14. The RT-PCR measurement method of claim 13, further comprising:

a distance-between-heating-units increasing step of increasing a distance between each of the plurality of upper heating units that are arranged to face the plurality of lower heating units, respectively, and each of the plurality of lower heating units, before the chamber-assembly one-step movement step is performed, in a case where the maintenance time in the heating and measurement operation starting step is longer than a preset reference maintenance time; and

a distance-between-heating-units decreasing step of decreasing the distance between each of the plurality of upper heating units and each of the plurality of lower heating units after the chamber-assembly one-step movement step is performed,

wherein in the distance-between-heating-units increasing step, the plurality of upper heating units and the plurality of lower heating units are formed in such a manner that the distance between each of the plurality of upper heating units and each of the plurality of lower heating units is greater than a height of each of the plurality of chambers, and

wherein in the distance-between-heating-units deceasing step, the distance between each of the plurality of upper heating units and each of the plurality of lower heating units corresponds to the height of each of the plurality of chambers.

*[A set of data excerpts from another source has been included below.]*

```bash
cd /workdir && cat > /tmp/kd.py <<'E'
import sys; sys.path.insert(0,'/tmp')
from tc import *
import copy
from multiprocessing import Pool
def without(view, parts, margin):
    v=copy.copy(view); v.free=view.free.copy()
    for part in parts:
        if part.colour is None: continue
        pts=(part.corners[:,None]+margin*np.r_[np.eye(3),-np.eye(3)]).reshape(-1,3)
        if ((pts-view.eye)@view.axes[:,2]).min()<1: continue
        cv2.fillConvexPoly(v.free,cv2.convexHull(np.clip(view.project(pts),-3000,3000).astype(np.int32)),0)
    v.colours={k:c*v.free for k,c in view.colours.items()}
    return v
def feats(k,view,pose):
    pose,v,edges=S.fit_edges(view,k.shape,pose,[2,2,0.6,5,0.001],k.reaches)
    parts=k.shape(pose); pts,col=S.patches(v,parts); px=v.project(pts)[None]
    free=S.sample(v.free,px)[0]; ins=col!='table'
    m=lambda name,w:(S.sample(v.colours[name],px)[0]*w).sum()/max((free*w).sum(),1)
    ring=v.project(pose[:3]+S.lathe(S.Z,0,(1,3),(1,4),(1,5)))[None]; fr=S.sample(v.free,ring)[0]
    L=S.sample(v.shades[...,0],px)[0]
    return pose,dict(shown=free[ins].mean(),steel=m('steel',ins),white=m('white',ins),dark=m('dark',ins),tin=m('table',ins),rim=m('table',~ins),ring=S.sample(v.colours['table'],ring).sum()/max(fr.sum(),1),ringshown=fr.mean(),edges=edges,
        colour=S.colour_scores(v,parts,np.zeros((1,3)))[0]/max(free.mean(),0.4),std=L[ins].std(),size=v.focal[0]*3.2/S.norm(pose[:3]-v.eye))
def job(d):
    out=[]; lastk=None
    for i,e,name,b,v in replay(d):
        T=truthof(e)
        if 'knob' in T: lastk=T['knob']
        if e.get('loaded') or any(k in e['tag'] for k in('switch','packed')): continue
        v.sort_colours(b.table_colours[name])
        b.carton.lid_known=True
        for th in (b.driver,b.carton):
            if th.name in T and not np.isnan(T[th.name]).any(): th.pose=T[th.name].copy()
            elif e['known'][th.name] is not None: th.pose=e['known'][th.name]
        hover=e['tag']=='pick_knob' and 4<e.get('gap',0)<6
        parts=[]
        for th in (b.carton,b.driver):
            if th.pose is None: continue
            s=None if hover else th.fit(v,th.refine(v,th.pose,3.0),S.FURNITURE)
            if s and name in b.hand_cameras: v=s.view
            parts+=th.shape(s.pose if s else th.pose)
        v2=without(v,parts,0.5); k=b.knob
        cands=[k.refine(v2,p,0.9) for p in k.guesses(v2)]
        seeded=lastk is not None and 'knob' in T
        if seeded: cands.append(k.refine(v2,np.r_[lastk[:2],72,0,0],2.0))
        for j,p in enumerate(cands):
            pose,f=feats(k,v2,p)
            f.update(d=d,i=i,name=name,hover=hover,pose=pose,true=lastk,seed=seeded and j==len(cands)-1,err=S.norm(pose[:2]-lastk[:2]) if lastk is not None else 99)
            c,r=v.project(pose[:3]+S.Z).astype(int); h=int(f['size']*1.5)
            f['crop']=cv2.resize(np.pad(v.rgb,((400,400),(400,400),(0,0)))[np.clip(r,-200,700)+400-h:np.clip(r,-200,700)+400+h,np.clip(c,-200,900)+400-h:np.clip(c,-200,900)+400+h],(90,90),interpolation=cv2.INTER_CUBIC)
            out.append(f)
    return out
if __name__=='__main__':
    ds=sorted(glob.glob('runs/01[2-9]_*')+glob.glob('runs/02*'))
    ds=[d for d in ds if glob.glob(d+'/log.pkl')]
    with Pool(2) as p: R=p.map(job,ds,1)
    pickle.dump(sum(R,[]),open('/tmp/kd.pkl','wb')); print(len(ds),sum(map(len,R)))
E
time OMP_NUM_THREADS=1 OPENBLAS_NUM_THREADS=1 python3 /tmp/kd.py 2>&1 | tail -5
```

15. The RT-PCR measurement method of claim 13, wherein one measurement cycle is defined as four steps by which each of the plurality of chambers is moved.

16. The RT-PCR measurement method of claim 13, wherein in the chamber-assembly one-step movement step, the plurality of chambers are rotated by a preset angle about a rotational center formed in the base unit,

wherein the plurality of lower heating units include a first lower heating unit that operates at a first temperature, a second lower heating unit that operates at a second temperature, and a third lower heating unit that operates at a third temperature,

wherein the plurality of upper heating units that face the plurality of lower heating units, respectively, include a first upper heating unit that faces the first lower heating unit and operates at the first temperature, a second upper heating unit that faces the second lower heating unit and operates at the second temperature, and a third upper heating unit that faces the third lower heating unit and operates at the third temperature, and

wherein the portable RT-PCR device controls the plurality of lower heating units and the plurality of upper heating units in such a manner as to maintain the temperatures at which the plurality of lower heating units and the plurality of upper heating units, respectively, operate.